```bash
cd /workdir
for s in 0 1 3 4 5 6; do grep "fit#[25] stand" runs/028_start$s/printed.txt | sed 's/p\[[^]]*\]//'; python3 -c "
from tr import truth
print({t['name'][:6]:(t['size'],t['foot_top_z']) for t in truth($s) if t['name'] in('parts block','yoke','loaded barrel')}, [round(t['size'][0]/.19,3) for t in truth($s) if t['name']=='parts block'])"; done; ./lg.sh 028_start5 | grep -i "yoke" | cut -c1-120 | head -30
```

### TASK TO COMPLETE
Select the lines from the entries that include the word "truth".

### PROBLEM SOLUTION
from tr import truth
print({t['name'][:6]:(t['size'],t['foot_top_z']) for t in truth($s) if t['name'] in('parts block','yoke','loaded barrel')}, [round(t['size'][0]/.19,3) for t in truth($s) if t['name']=='parts block'])"; done; ./lg.sh 028_start5 | grep -i "yoke" | cut -c1-120 | head -30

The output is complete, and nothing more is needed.